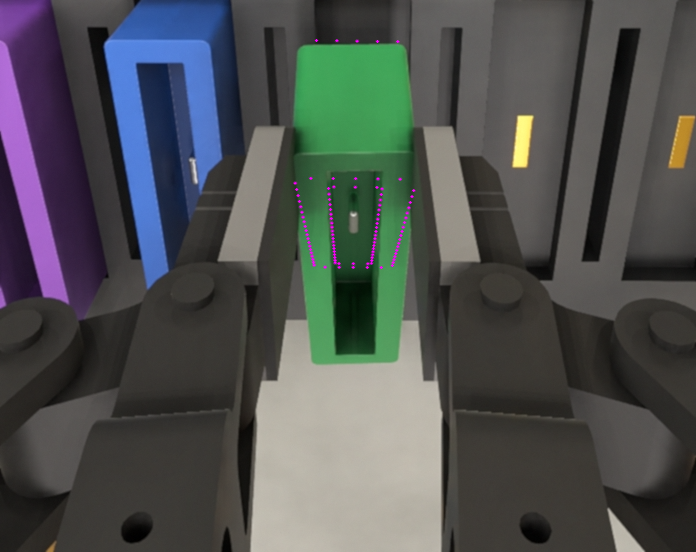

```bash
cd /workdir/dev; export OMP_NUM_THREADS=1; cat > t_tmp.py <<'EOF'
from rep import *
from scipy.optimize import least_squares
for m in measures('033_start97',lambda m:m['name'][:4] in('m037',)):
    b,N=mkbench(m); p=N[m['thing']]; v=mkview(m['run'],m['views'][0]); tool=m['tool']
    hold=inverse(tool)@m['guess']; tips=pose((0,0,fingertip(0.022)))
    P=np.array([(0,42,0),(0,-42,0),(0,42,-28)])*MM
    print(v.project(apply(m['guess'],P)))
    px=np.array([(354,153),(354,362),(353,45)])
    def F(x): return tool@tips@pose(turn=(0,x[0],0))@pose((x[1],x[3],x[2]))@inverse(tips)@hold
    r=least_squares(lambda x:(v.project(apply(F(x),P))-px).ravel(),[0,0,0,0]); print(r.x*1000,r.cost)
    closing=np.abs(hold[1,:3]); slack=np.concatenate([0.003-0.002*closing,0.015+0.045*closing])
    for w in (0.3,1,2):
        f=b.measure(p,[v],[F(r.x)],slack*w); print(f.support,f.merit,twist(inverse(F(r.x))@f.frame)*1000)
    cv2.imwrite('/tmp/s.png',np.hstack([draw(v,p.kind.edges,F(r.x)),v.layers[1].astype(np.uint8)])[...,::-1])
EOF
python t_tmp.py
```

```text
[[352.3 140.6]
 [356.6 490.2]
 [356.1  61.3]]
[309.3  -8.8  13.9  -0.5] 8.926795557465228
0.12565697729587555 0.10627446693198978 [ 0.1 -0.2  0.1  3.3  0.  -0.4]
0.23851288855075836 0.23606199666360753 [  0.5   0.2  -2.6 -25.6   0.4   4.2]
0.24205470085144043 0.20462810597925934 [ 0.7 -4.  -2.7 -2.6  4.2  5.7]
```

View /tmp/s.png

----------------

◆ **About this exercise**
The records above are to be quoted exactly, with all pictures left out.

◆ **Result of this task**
```bash
cd /workdir/dev; export OMP_NUM_THREADS=1; cat > t_tmp.py <<'EOF'
from rep import *
from scipy.optimize import least_squares
for m in measures('033_start97',lambda m:m['name'][:4] in('m037',)):
    b,N=mkbench(m); p=N[m['thing']]; v=mkview(m['run'],m['views'][0]); tool=m['tool']
    hold=inverse(tool)@m['guess']; tips=pose((0,0,fingertip(0.022)))
    P=np.array([(0,42,0),(0,-42,0),(0,42,-28)])*MM
    print(v.project(apply(m['guess'],P)))
    px=np.array([(354,153),(354,362),(353,45)])
    def F(x): return tool@tips@pose(turn=(0,x[0],0))@pose((x[1],x[3],x[2]))@inverse(tips)@hold
    r=least_squares(lambda x:(v.project(apply(F(x),P))-px).ravel(),[0,0,0,0]); print(r.x*1000,r.cost)
    closing=np.abs(hold[1,:3]); slack=np.concatenate([0.003-0.002*closing,0.015+0.045*closing])
    for w in (0.3,1,2):
        f=b.measure(p,[v],[F(r.x)],slack*w); print(f.support,f.merit,twist(inverse(F(r.x))@f.frame)*1000)
    cv2.imwrite('/tmp/s.png',np.hstack([draw(v,p.kind.edges,F(r.x)),v.layers[1].astype(np.uint8)])[...,::-1])
EOF
python t_tmp.py
```

```text
[[352.3 140.6]
 [356.6 490.2]
 [356.1  61.3]]
[309.3  -8.8  13.9  -0.5] 8.926795557465228
0.12565697729587555 0.10627446693198978 [ 0.1 -0.2  0.1  3.3  0.  -0.4]
0.23851288855075836 0.23606199666360753 [  0.5   0.2  -2.6 -25.6   0.4   4.2]
0.24205470085144043 0.20462810597925934 [ 0.7 -4.  -2.7 -2.6  4.2  5.7]
```

View /tmp/s.png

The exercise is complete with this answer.